Ванечка стоял, как скала во время шторма.

За спиной Соймонова злорадно хихикала Шарлотта, заламывала ручонки Луиза, философски вздыхал Пафнутий.

Поразвлекавшись еще полчасика уговорами упрямого Ванечки, генерал вдруг резко переменил тон. Юмор его явно иссяк.

— Думается мне! — рявкнул он. — Катись к чертовой бабушке! Дубина косолапая!

Ванечка быстро, (как мог!), вышел из кабинета. И даже дверью хлопнул. Генерал Соймонов покачал головой и засмеялся.

Потом, вздохнув, подписал прошение Ванечки. С мотивировкой. «Уволить за болезнью».


Горько плакала мартышка Луиза. Злорадно хихикала карлица Шарлотта. «Блажен, кто смолоду был молод!» — мудро вздыхал апарчонок Пафнутий. Вся троица, несмотря на разность отношения, успела сильно привязаться к медвежонку Ванечке.

Выходя из особняка генерала Соймонова, Ванечка даже не оглянулся. А напрасно. На ступеньках лестницы в божественных одеждах стояли две особы. И махали ему вслед ручками. Прощались, одним словом. То были: суровая муза Мельпомена и смешливая муза Талия. Они искренне сожалели о случившемся.

Если б Ванечка оглянулся и, взглянув в глаза обеим особам, и секунду задумался, возможно вся последующая жизнь его пошла бы совсем по другому чертежу. Но Ванечка не оглянулся.


Погода в тот день в Петербурге стояла мерзкая. Ранняя осень, вдруг началась зима. Сильный ветер вырывал из рук парасоли, (так почему-то именовали зонтики). Мокрый снег залеплял окна экипажей, будто пощечинами, хлестал по лицам прохожих.

«… A вы, друзья, как ни садитесь…»

Отставной драматург Ваня Крылов, да литератор Саша Клушин, да еще парочка актеров, Петр Плавильщиков и Иван Дмитриевский затеяли издать журнал. Поскольку вся четверка была основательно «ушиблена» театром, назвали его, разумеется, «Зритель».

Делали все основательно. Типографию открыли на паях. Под вывеской «Крылов со товарищи». И даже Устав разработали. Мол, сие общество основывается на «законах истинного дружества».

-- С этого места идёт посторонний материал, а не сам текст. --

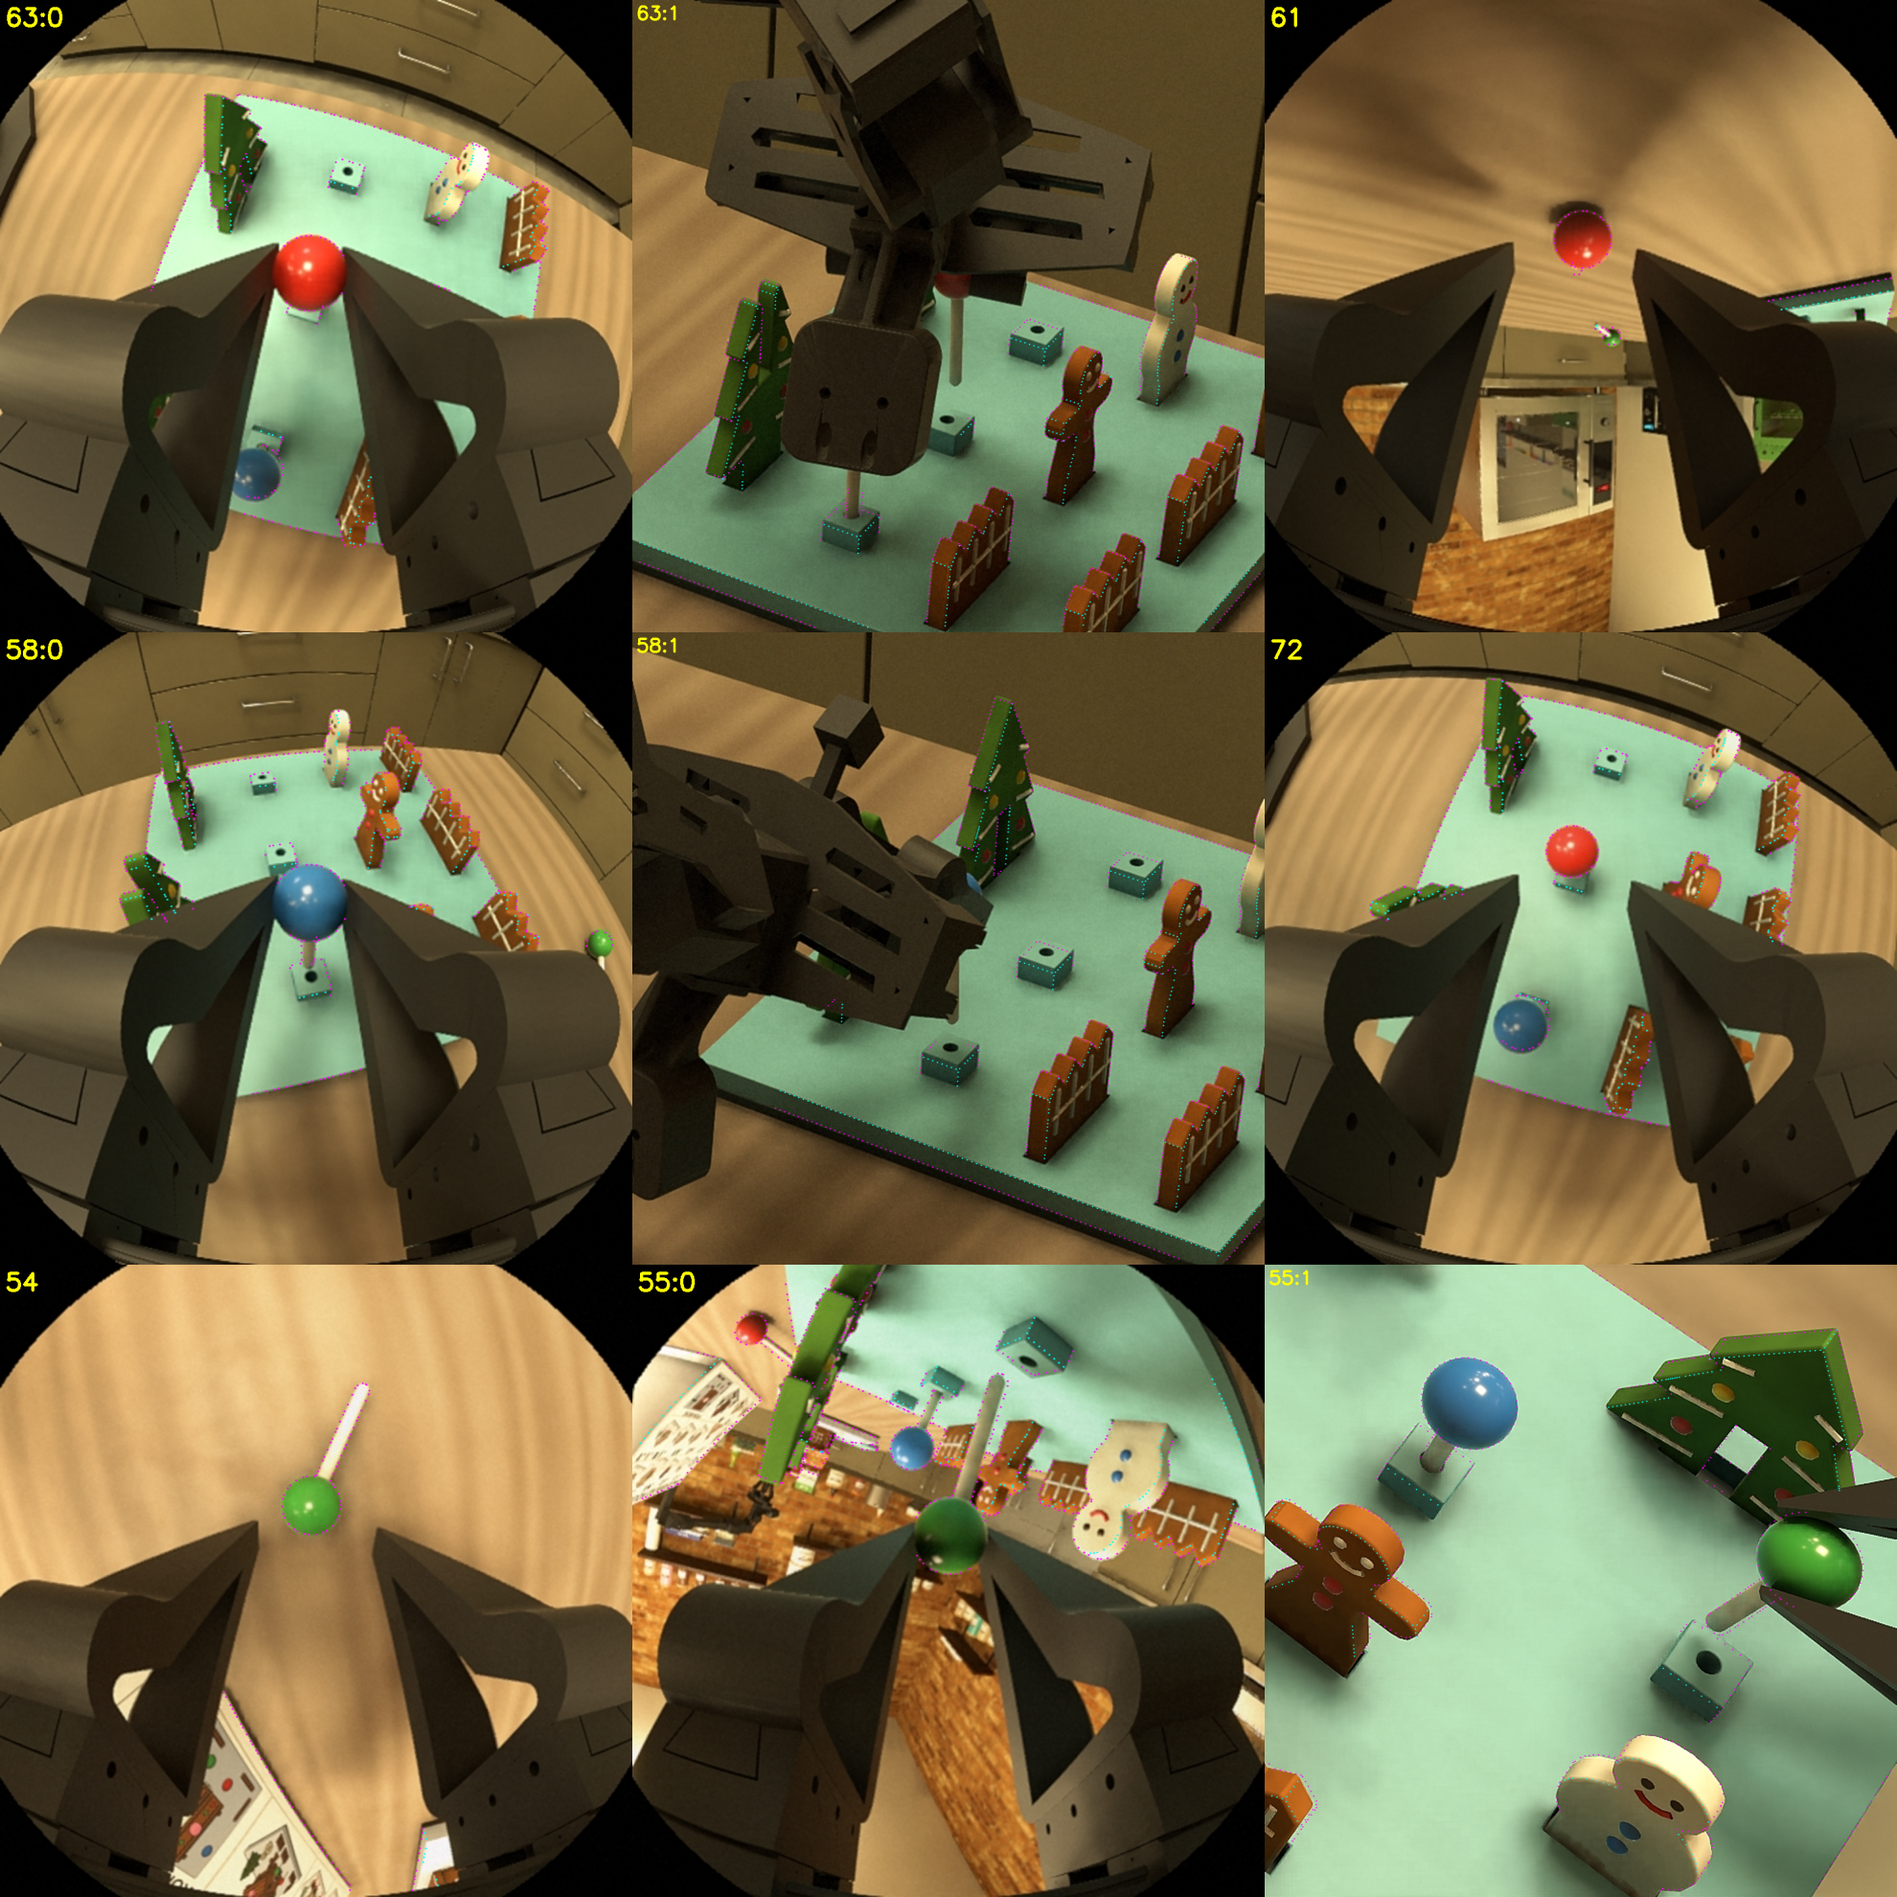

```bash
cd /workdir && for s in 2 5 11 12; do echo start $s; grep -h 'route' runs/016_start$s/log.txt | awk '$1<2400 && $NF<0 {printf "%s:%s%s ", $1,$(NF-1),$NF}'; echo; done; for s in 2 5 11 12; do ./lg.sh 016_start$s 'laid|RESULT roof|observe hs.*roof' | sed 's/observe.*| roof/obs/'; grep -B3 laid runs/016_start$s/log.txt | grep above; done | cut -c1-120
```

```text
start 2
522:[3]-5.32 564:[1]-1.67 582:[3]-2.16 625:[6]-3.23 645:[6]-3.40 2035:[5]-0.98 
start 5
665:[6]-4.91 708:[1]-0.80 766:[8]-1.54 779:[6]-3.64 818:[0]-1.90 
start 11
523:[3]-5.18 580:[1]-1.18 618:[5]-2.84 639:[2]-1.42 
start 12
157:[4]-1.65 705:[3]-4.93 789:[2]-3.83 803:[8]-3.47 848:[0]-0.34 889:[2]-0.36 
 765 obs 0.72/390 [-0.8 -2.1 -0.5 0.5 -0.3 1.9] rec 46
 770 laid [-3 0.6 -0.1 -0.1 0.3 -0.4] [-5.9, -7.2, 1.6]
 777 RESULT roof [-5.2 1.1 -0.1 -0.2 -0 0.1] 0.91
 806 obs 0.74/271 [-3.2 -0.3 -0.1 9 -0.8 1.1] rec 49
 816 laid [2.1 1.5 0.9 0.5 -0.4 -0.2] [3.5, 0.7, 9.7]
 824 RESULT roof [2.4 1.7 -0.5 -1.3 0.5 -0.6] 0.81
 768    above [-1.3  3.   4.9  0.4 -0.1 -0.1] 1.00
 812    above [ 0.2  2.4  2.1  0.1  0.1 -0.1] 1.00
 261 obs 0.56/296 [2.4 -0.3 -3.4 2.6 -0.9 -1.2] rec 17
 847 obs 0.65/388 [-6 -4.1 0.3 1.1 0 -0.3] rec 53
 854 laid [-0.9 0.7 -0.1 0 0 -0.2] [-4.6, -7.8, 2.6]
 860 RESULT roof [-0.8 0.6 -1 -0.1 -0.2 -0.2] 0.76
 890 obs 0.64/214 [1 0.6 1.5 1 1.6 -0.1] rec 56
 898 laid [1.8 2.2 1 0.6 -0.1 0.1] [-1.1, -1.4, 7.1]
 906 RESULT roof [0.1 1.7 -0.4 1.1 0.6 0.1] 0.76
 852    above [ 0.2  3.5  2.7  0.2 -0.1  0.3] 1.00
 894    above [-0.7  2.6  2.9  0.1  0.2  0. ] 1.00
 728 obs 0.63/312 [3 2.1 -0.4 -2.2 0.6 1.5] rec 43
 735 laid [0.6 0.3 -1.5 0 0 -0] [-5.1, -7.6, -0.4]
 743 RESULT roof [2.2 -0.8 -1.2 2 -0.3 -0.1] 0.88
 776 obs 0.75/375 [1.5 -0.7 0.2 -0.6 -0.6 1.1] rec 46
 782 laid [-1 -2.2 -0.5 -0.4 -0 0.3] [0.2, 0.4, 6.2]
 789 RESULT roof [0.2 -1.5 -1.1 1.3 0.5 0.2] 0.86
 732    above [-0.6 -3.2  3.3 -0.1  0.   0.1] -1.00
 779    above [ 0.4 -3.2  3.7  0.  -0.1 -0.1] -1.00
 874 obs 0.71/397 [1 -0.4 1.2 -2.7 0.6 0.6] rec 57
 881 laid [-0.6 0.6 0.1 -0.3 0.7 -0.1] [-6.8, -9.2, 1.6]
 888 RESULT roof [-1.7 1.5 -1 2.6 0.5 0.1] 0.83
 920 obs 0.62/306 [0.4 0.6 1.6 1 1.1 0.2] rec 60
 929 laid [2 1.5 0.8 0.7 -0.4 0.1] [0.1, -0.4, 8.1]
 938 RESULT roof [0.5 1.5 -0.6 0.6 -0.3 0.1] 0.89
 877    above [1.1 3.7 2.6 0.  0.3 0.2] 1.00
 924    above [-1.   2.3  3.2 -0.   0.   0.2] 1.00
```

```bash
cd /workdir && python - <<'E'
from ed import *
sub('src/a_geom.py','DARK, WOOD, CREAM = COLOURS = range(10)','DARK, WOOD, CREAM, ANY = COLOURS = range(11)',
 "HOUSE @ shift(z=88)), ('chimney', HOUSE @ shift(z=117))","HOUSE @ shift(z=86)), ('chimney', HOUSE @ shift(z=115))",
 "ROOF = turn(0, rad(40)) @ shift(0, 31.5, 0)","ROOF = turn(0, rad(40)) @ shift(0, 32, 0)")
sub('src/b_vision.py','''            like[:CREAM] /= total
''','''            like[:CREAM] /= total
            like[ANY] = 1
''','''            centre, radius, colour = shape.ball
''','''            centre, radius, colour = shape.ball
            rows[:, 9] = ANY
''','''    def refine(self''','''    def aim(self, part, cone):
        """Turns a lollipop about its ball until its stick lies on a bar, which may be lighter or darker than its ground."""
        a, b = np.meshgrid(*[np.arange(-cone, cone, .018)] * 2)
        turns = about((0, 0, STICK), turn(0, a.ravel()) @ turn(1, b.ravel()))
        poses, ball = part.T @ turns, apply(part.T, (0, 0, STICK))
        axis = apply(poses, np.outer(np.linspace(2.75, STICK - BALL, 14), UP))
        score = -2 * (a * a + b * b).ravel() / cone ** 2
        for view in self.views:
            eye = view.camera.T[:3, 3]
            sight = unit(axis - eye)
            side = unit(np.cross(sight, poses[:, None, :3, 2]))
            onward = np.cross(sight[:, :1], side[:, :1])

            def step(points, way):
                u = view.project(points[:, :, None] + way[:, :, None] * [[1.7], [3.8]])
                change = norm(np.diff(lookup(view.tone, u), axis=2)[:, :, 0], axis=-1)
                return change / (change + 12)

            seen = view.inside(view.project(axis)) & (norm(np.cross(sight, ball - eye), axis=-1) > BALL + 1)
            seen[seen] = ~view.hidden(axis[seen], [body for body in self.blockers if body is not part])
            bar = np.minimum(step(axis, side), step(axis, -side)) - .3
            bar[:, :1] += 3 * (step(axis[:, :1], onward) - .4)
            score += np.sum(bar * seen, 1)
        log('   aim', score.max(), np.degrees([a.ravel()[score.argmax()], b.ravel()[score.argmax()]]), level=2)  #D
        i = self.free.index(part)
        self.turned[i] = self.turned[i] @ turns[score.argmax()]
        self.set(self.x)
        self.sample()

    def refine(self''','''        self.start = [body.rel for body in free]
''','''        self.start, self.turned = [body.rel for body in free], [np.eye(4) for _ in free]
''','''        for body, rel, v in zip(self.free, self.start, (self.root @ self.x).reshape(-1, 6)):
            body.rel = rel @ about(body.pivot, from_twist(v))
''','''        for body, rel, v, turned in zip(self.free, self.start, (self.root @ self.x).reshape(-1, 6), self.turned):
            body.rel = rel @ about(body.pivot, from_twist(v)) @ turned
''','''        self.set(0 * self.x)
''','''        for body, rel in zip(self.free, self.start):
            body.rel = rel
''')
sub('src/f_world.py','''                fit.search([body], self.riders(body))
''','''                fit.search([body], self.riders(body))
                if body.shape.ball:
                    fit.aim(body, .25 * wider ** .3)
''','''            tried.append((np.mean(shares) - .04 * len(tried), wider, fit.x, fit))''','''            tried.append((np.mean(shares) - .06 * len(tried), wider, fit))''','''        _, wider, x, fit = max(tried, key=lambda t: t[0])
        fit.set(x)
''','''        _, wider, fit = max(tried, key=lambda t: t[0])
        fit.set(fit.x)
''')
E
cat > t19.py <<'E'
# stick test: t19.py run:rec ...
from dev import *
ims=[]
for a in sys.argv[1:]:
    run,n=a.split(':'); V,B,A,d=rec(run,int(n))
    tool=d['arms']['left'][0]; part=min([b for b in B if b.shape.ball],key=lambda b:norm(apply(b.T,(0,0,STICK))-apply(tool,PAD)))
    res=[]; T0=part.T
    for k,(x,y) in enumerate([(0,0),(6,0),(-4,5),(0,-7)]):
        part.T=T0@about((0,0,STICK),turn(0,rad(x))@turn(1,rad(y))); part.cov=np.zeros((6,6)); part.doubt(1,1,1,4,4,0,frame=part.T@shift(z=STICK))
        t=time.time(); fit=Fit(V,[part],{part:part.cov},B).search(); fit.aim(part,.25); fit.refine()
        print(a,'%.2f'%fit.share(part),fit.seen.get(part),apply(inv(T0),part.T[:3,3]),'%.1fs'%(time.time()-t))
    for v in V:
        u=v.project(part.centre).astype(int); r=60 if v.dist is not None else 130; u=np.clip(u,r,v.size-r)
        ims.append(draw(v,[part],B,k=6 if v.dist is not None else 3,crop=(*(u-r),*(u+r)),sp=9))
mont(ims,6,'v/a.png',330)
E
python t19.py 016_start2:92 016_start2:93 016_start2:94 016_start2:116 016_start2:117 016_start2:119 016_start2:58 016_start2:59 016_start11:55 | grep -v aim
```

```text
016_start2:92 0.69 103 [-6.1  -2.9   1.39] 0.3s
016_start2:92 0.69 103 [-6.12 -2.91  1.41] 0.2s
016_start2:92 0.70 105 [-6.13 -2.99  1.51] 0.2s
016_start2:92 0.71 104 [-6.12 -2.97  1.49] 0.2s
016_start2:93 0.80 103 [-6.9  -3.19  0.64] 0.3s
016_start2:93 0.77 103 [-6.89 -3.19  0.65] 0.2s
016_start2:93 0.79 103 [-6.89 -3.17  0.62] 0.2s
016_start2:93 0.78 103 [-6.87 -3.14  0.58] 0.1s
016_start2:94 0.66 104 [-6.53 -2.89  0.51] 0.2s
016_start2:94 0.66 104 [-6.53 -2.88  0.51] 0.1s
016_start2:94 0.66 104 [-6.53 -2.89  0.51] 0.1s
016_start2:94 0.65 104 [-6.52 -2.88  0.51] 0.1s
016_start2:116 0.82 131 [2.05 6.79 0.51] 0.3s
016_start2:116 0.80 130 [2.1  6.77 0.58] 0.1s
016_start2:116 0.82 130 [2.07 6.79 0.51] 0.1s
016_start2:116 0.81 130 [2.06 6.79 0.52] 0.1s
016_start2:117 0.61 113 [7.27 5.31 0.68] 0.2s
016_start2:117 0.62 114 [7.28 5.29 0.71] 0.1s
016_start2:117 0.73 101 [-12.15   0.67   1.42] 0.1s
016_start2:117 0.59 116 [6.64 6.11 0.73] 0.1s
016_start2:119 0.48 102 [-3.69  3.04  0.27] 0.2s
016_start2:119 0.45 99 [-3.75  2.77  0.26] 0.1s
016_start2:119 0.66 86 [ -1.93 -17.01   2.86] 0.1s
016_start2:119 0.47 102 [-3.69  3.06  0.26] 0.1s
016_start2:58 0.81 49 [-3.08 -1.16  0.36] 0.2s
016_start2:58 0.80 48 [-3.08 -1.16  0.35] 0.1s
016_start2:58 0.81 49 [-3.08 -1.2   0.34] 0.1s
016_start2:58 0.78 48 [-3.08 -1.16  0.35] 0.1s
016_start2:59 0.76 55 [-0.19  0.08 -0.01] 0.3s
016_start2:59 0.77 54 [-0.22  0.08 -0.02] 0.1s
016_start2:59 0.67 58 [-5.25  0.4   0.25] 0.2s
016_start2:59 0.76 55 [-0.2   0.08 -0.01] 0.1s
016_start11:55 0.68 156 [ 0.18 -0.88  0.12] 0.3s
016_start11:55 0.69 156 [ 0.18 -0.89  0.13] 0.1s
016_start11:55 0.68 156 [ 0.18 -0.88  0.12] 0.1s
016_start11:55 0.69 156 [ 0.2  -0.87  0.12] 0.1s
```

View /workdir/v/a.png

Актеры дали пятьсот рублей. У Крылова полсотни. У Клушина всего четвертной. Для начала вполне достаточно. Тем более, оба, (Крылов и Клушин), поселились при типографии, взвалив на себя все издательские труды и заботы.

Наняли наборщика и даже книгопродавца в книжную лавку. Ту, что открыли при типографии. Дело спорилось.